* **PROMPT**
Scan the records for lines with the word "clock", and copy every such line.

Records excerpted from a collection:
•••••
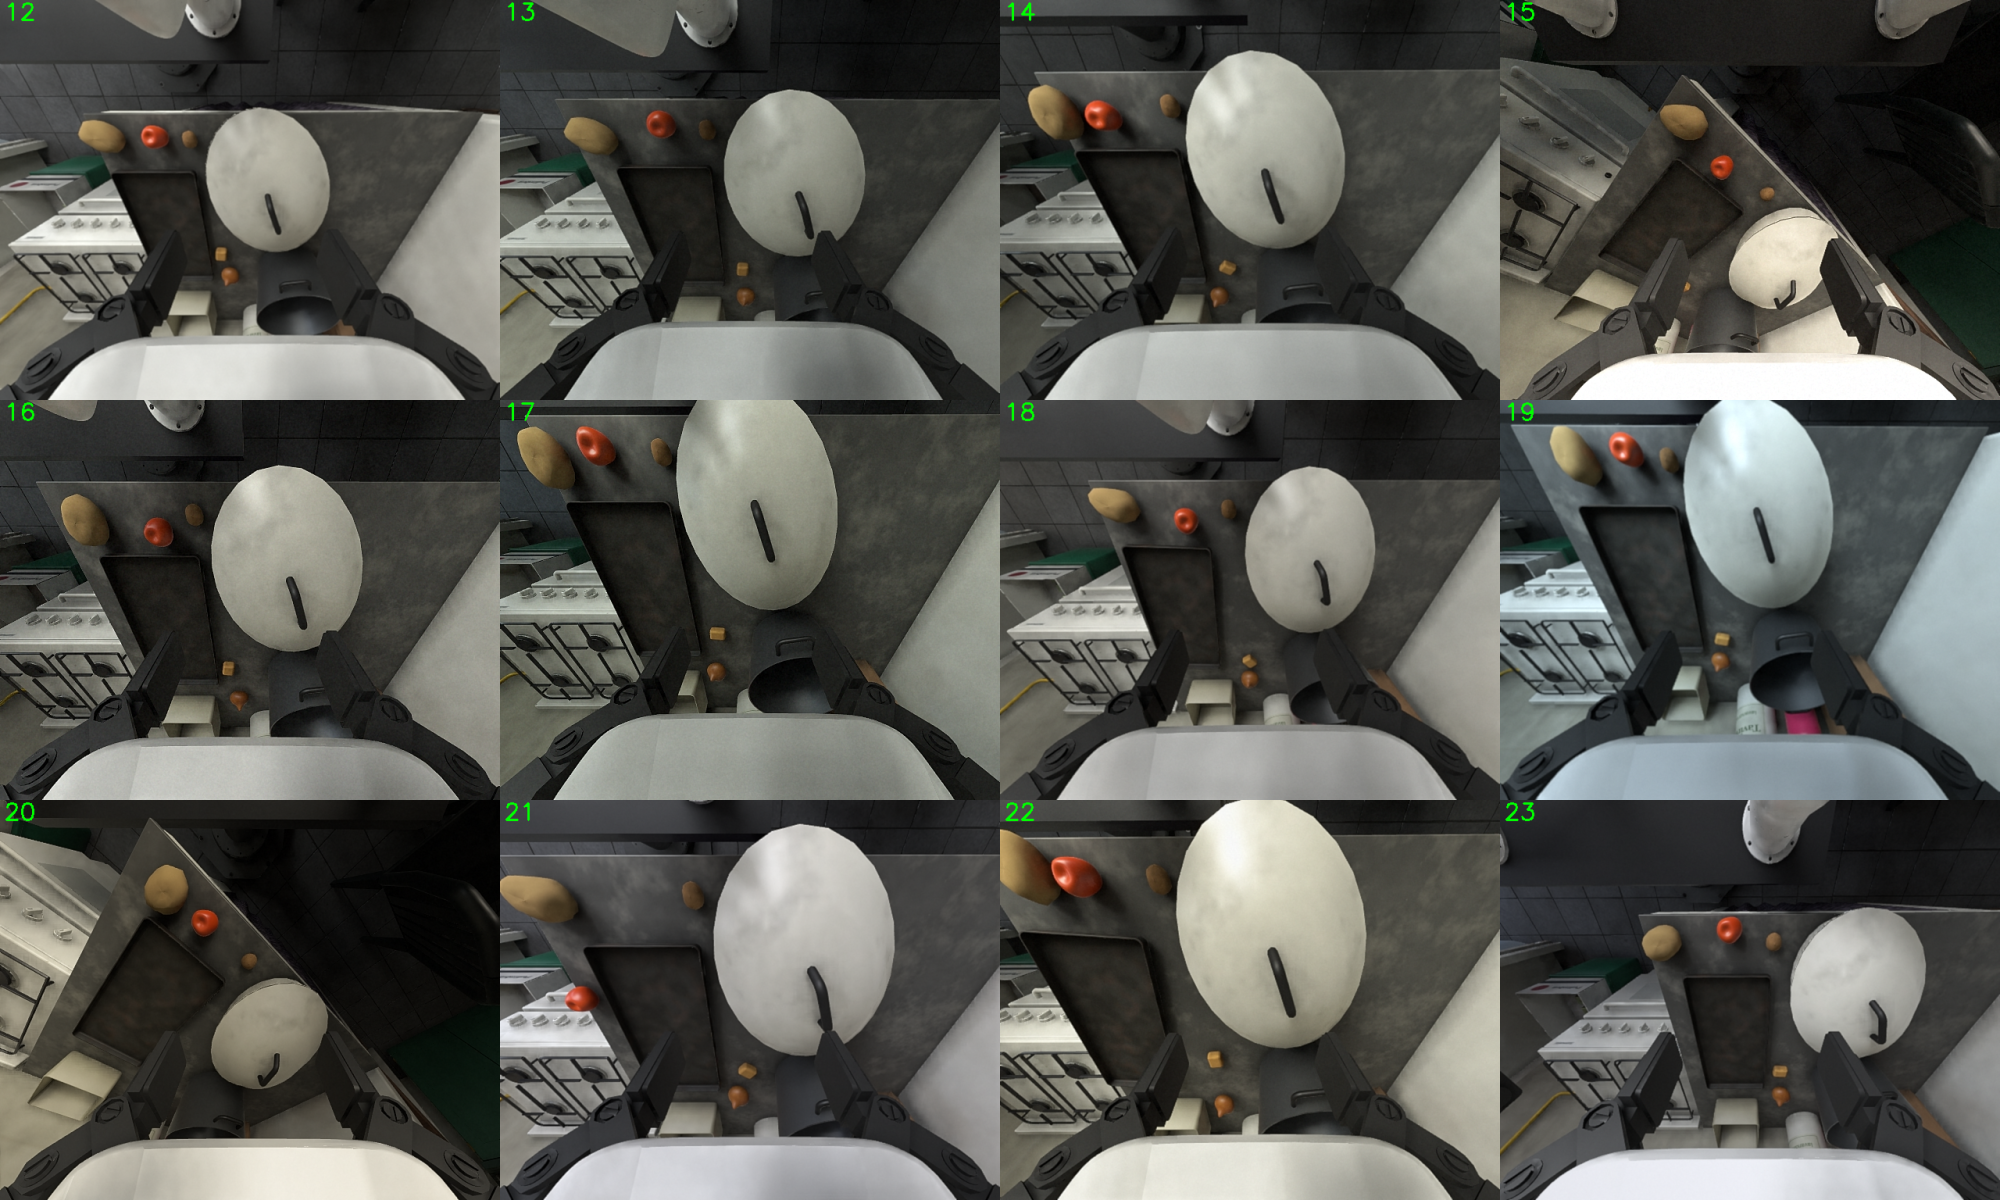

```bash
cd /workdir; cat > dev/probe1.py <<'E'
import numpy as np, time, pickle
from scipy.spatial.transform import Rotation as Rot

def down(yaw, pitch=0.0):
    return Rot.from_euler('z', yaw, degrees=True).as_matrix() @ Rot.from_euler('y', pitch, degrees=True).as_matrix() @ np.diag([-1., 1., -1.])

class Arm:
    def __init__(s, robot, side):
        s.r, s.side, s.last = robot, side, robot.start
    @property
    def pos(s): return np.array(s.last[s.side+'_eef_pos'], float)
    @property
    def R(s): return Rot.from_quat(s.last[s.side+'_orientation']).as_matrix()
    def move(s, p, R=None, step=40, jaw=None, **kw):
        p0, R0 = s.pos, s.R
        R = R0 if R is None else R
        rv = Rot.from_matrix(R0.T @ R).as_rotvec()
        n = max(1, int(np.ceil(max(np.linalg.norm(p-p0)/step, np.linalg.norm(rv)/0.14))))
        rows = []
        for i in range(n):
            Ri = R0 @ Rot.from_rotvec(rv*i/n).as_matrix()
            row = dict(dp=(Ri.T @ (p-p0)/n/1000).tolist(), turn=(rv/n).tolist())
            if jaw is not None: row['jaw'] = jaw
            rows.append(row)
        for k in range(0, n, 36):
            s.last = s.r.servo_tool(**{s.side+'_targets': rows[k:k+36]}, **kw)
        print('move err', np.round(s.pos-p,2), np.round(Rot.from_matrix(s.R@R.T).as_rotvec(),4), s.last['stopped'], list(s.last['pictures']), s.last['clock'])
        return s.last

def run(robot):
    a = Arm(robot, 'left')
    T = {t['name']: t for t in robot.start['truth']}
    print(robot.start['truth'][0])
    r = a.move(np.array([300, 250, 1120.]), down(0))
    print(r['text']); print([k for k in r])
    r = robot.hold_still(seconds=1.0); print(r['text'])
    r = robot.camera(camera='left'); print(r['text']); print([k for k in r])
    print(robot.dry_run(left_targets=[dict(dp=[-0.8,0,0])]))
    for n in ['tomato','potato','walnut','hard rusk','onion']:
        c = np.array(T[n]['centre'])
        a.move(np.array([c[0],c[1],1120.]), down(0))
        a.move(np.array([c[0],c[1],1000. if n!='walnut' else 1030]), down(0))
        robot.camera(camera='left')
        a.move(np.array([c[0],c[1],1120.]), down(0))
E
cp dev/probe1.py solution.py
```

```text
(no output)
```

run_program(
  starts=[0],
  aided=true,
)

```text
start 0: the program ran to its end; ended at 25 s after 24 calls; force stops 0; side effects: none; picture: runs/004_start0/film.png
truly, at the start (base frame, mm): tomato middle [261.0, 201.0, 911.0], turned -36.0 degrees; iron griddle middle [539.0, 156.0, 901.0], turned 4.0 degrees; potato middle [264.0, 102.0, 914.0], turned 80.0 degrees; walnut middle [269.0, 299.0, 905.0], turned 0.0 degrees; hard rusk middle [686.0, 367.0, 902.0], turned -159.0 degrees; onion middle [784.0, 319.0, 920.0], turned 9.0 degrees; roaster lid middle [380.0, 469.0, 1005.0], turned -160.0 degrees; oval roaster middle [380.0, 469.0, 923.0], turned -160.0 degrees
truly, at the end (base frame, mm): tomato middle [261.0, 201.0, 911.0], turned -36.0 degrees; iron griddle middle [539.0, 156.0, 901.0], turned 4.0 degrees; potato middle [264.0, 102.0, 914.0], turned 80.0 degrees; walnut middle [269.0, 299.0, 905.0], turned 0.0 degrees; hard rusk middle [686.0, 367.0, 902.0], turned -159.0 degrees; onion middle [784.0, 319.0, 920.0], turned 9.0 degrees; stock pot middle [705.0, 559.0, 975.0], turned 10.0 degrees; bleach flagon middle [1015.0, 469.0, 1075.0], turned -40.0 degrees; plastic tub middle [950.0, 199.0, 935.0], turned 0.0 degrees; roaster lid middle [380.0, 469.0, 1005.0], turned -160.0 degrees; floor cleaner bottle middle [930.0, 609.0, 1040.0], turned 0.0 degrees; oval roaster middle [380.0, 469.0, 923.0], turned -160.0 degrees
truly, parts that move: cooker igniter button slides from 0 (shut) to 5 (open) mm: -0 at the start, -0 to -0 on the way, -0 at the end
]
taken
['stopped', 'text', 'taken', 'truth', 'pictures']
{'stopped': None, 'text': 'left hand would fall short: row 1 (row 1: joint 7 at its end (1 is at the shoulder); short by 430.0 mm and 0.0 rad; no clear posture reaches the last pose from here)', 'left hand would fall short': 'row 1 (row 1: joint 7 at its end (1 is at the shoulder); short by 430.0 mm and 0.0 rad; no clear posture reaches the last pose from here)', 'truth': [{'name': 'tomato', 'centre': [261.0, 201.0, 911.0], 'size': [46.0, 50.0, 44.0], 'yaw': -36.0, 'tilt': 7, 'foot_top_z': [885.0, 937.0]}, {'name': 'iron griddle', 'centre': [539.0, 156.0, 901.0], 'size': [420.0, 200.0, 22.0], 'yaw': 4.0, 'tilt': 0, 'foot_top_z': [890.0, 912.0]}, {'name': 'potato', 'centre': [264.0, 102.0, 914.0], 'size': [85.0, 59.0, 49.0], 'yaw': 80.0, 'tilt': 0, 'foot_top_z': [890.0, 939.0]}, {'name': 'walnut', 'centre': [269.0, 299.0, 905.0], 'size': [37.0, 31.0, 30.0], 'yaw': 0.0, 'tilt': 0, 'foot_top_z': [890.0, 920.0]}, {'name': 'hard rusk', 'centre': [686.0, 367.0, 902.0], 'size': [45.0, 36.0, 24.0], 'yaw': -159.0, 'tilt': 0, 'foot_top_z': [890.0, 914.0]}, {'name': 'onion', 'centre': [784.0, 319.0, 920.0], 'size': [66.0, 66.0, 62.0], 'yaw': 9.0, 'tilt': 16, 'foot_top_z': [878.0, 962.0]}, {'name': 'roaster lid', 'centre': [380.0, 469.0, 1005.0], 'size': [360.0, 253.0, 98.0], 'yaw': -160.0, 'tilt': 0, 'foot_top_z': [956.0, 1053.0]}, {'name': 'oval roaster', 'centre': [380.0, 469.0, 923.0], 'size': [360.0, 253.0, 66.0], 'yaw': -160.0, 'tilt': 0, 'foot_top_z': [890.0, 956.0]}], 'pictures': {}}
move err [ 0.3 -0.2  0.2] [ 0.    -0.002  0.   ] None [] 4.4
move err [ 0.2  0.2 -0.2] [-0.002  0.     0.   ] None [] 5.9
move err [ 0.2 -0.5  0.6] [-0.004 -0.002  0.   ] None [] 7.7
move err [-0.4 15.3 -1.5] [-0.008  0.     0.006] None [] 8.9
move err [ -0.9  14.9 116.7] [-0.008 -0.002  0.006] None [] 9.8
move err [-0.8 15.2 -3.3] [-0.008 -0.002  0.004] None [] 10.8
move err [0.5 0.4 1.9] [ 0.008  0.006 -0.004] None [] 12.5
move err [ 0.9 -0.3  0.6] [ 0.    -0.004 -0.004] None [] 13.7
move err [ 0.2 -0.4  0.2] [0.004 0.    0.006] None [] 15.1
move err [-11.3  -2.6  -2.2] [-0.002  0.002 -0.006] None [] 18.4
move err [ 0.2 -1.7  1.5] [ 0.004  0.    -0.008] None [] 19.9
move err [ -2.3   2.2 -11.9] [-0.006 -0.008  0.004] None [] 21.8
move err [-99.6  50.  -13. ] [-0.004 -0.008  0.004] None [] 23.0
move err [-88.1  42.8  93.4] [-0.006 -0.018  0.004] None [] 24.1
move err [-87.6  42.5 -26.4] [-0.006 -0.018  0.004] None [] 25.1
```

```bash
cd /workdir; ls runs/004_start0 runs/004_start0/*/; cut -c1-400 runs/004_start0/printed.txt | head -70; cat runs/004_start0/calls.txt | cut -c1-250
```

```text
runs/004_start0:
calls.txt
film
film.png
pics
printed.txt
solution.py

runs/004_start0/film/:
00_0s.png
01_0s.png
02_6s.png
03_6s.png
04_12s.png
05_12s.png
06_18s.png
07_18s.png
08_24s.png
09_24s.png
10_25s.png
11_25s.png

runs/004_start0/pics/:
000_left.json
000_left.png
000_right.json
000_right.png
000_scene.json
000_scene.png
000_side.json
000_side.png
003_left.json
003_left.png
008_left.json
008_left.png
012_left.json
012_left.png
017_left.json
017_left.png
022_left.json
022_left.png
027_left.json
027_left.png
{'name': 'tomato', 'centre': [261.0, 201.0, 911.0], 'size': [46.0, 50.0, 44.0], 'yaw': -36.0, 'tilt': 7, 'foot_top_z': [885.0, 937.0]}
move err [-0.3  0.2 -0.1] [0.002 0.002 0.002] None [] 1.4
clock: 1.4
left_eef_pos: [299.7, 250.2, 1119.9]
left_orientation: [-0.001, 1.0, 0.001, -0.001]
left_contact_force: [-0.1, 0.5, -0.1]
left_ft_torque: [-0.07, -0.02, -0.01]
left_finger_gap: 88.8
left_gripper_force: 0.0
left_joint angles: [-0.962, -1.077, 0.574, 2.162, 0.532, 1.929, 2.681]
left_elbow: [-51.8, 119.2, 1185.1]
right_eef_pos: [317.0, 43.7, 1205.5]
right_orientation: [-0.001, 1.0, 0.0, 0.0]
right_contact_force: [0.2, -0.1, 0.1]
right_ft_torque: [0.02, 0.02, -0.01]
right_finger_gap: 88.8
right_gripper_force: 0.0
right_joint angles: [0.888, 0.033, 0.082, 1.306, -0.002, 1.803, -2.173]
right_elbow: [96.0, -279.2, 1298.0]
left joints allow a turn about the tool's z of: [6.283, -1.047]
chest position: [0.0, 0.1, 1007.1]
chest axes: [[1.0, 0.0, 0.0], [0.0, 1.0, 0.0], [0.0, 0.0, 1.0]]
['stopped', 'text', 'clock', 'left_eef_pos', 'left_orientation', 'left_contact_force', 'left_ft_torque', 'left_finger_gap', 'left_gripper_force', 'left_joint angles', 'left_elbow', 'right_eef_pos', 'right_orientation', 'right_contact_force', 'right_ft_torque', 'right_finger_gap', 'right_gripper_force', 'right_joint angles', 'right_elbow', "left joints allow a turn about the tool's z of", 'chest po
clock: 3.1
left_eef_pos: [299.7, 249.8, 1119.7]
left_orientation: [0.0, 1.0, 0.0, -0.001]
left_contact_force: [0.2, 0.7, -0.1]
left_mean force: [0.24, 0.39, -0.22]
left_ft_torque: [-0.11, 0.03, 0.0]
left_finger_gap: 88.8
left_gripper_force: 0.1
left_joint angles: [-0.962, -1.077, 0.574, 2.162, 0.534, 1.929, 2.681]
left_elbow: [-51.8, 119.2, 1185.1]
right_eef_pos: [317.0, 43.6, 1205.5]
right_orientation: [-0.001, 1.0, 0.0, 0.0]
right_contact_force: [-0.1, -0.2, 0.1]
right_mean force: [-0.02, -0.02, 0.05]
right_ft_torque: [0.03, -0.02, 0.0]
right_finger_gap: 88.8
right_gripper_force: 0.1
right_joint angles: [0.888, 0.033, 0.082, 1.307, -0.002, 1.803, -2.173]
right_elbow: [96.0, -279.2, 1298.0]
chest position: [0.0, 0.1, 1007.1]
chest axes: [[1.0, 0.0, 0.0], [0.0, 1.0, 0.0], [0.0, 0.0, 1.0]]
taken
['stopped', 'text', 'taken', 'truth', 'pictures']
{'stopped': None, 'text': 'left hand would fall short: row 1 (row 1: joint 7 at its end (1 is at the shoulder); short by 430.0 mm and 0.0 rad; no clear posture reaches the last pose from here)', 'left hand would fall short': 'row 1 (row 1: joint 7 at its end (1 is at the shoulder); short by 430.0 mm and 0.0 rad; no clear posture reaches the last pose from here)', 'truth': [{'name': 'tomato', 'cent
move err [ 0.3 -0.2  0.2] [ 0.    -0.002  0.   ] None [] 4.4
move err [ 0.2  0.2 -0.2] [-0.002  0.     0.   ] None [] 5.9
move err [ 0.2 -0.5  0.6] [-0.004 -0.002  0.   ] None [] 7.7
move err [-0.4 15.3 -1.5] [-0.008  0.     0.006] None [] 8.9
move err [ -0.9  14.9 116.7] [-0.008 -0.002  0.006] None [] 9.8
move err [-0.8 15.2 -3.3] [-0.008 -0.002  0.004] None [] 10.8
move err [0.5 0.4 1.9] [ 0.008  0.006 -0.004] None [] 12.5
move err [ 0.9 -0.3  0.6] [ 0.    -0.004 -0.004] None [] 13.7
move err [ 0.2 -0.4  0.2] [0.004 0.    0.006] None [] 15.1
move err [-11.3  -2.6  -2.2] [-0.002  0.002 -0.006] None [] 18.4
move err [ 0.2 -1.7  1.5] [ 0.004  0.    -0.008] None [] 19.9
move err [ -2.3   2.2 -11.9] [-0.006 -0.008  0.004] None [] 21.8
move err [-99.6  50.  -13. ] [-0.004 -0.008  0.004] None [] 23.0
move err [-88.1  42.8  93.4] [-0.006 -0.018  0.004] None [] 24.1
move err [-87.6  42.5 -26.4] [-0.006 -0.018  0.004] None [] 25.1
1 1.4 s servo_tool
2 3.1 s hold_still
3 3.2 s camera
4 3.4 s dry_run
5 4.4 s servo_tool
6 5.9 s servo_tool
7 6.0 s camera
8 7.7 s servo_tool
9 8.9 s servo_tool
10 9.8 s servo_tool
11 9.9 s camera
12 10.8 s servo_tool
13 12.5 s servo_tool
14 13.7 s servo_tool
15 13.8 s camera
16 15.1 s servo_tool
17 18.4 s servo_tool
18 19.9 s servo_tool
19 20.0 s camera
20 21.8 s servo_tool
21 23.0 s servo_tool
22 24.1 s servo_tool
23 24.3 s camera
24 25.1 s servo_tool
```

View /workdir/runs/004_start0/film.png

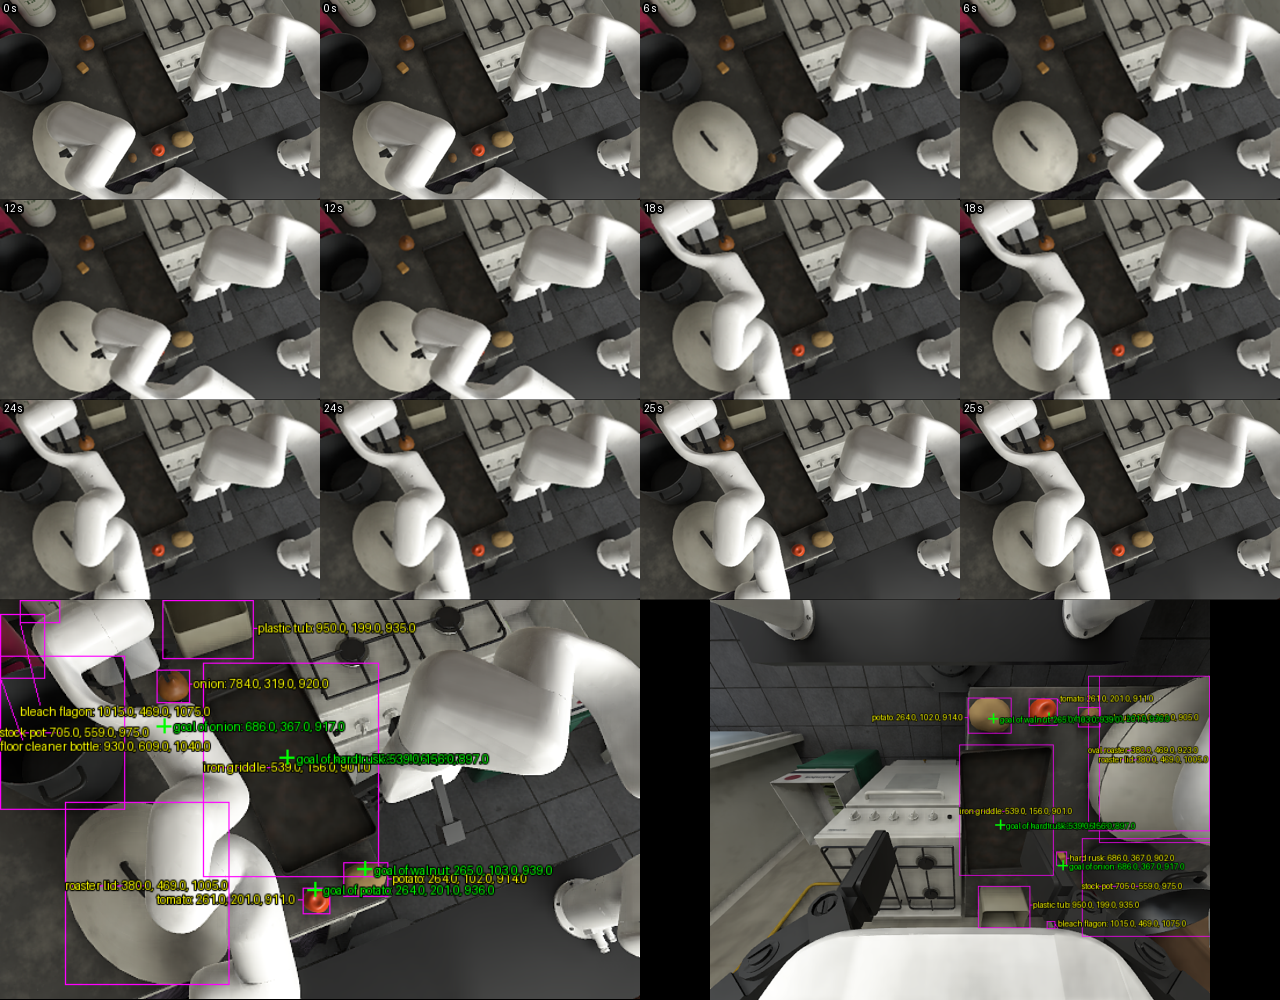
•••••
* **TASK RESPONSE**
        print('move err', np.round(s.pos-p,2), np.round(Rot.from_matrix(s.R@R.T).as_rotvec(),4), s.last['stopped'], list(s.last['pictures']), s.last['clock'])
clock: 1.4
['stopped', 'text', 'clock', 'left_eef_pos', 'left_orientation', 'left_contact_force', 'left_ft_torque', 'left_finger_gap', 'left_gripper_force', 'left_joint angles', 'left_elbow', 'right_eef_pos', 'right_orientation', 'right_contact_force', 'right_ft_torque', 'right_finger_gap', 'right_gripper_force', 'right_joint angles', 'right_elbow', "left joints allow a turn about the tool's z of", 'chest po
clock: 3.1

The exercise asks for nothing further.